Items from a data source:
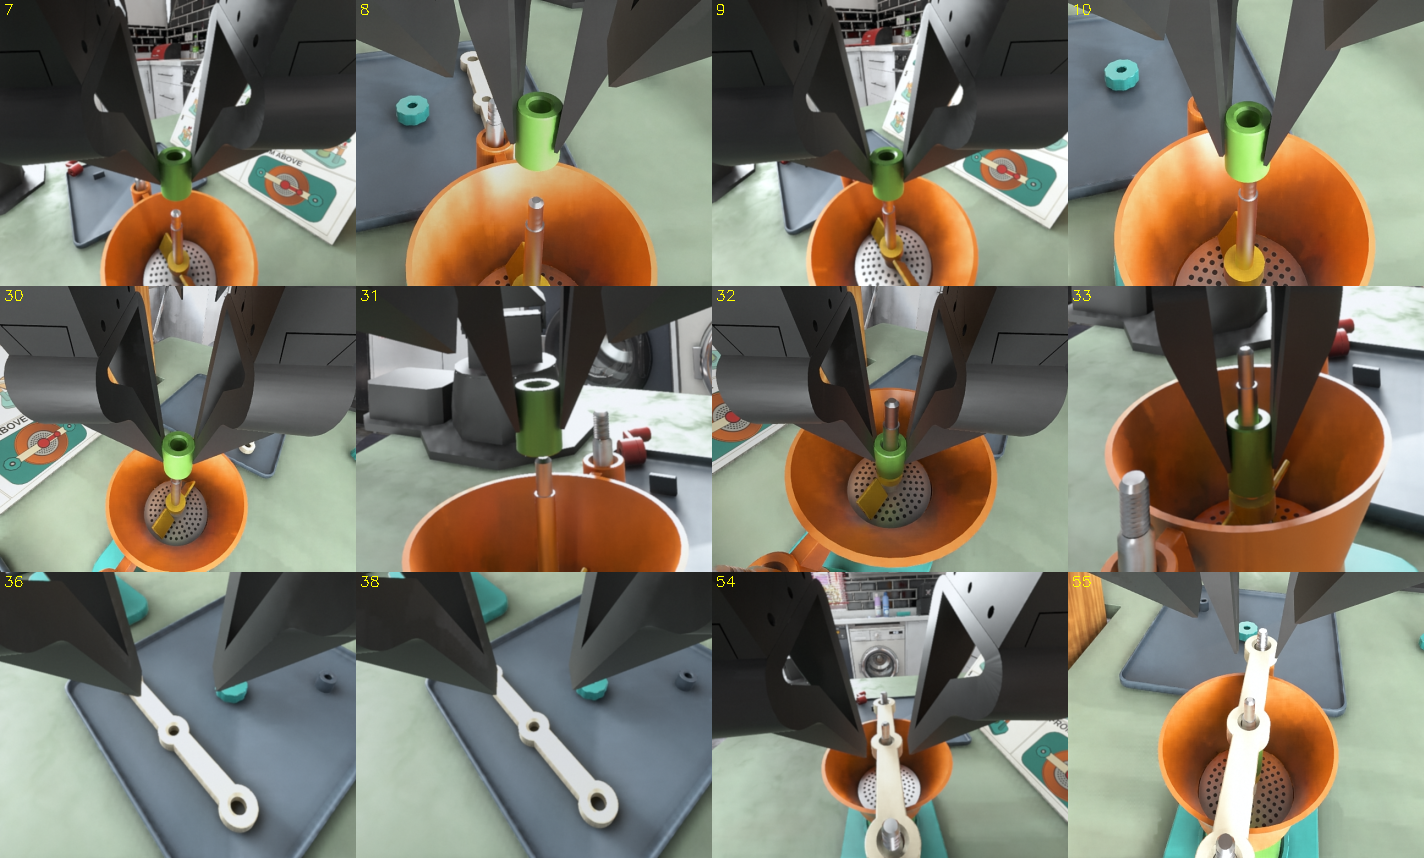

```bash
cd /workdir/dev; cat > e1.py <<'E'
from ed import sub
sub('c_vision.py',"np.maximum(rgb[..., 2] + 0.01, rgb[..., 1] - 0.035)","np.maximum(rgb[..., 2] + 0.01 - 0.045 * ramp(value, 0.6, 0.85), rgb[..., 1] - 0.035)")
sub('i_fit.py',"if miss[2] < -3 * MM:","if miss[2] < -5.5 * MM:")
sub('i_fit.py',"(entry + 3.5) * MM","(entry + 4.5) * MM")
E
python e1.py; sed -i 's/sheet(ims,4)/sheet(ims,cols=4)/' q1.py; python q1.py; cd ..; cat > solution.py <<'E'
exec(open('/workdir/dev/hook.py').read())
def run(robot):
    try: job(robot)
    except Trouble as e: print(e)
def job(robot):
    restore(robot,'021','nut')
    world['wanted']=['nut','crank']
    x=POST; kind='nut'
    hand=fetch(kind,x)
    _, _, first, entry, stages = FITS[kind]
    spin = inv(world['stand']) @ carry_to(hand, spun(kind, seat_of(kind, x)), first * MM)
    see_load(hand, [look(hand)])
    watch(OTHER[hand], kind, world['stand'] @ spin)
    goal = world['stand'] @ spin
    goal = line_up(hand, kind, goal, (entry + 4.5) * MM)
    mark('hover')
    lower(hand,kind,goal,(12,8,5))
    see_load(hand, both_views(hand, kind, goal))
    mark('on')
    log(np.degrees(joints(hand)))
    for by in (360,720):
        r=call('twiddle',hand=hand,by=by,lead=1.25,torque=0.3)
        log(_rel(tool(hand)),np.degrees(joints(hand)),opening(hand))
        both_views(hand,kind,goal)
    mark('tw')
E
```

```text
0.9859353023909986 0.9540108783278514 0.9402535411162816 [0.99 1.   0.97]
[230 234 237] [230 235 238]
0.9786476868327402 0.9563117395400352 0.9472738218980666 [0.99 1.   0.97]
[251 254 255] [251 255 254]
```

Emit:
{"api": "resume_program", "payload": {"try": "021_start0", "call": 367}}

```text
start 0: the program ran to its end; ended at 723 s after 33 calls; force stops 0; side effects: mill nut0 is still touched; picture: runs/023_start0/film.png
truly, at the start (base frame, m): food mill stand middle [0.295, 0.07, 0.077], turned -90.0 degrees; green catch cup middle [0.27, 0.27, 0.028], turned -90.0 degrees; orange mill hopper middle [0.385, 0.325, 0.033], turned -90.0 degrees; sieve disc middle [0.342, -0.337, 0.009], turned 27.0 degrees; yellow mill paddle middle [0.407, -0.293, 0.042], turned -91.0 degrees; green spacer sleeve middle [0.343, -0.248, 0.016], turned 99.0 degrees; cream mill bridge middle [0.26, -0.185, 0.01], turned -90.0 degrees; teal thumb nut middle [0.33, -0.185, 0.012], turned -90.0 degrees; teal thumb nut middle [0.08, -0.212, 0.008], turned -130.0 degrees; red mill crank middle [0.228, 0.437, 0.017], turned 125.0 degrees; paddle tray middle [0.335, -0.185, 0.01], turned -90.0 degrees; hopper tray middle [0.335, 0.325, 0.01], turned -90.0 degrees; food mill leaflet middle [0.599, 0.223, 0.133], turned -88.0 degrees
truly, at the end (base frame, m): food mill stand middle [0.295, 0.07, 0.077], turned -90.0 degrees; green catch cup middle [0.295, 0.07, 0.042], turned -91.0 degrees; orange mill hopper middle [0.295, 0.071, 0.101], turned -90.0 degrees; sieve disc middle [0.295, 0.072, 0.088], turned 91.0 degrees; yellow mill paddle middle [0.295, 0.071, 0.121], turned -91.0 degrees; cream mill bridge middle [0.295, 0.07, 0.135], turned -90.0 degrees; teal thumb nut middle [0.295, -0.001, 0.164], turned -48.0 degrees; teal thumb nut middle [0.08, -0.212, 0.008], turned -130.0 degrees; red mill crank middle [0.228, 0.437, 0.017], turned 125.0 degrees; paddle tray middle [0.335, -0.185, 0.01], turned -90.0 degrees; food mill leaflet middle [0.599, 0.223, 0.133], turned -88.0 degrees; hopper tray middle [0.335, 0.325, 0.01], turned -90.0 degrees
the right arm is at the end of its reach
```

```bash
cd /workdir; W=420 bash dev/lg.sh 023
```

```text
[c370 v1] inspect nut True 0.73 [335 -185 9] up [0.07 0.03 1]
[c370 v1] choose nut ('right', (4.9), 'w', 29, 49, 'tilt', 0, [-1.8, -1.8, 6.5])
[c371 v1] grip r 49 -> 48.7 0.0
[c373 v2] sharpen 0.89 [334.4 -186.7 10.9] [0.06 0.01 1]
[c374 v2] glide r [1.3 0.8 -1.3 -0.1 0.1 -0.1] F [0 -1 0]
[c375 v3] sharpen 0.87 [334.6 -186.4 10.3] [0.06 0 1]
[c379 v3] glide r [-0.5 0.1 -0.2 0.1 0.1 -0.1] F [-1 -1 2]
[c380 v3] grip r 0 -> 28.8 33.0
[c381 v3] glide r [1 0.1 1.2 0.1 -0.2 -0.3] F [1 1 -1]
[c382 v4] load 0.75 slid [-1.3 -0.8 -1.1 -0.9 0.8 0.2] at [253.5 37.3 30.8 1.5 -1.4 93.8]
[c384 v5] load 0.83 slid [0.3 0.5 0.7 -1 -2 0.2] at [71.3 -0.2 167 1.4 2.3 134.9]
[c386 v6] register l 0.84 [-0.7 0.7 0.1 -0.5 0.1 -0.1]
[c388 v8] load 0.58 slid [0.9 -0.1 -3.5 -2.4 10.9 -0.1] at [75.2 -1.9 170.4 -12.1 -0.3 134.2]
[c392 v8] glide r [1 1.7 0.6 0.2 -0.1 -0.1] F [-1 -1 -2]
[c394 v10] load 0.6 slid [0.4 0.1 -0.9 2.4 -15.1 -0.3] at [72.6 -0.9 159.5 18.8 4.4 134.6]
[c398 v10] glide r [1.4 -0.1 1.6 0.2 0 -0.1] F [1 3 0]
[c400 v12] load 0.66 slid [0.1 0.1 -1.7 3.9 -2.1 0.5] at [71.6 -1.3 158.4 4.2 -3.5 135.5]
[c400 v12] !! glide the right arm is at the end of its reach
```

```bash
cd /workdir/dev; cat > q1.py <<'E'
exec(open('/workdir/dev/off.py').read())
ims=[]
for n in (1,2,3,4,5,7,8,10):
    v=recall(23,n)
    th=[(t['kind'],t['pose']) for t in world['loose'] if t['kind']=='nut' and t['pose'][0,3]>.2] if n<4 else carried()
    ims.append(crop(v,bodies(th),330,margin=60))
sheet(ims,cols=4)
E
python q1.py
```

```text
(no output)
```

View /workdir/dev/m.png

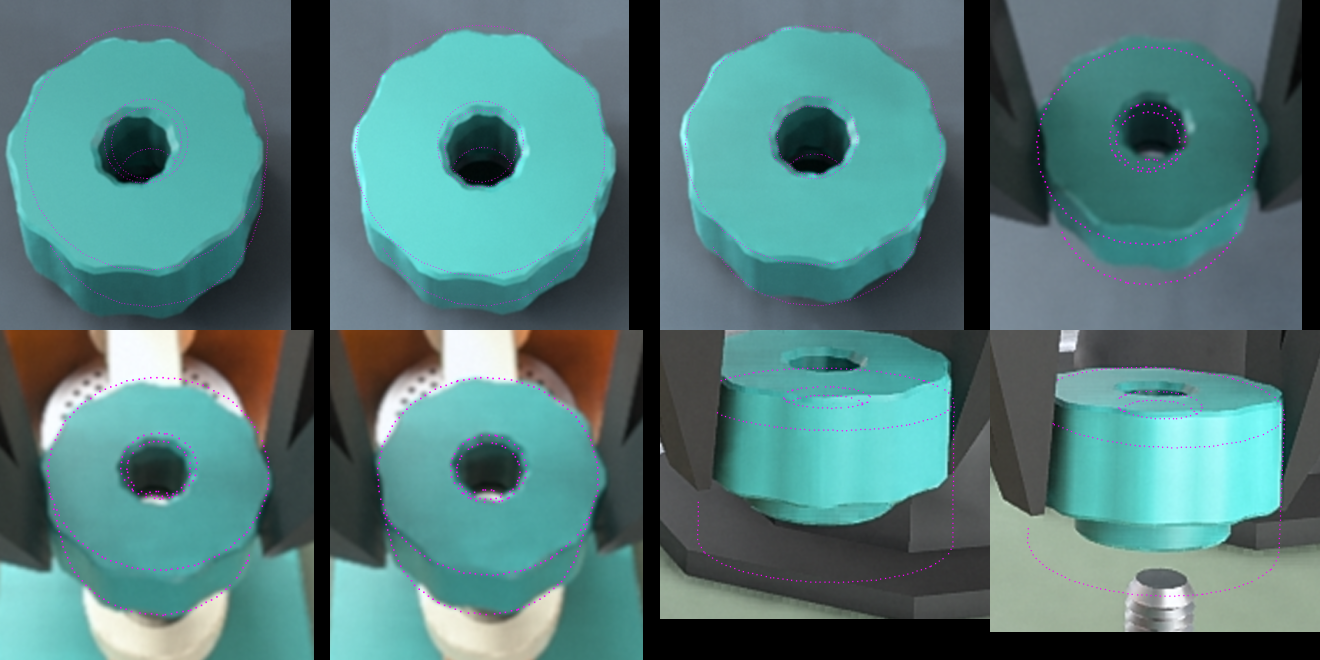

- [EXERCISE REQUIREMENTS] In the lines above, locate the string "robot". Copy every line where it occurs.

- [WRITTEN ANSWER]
def run(robot):
    try: job(robot)
def job(robot):
    restore(robot,'021','nut')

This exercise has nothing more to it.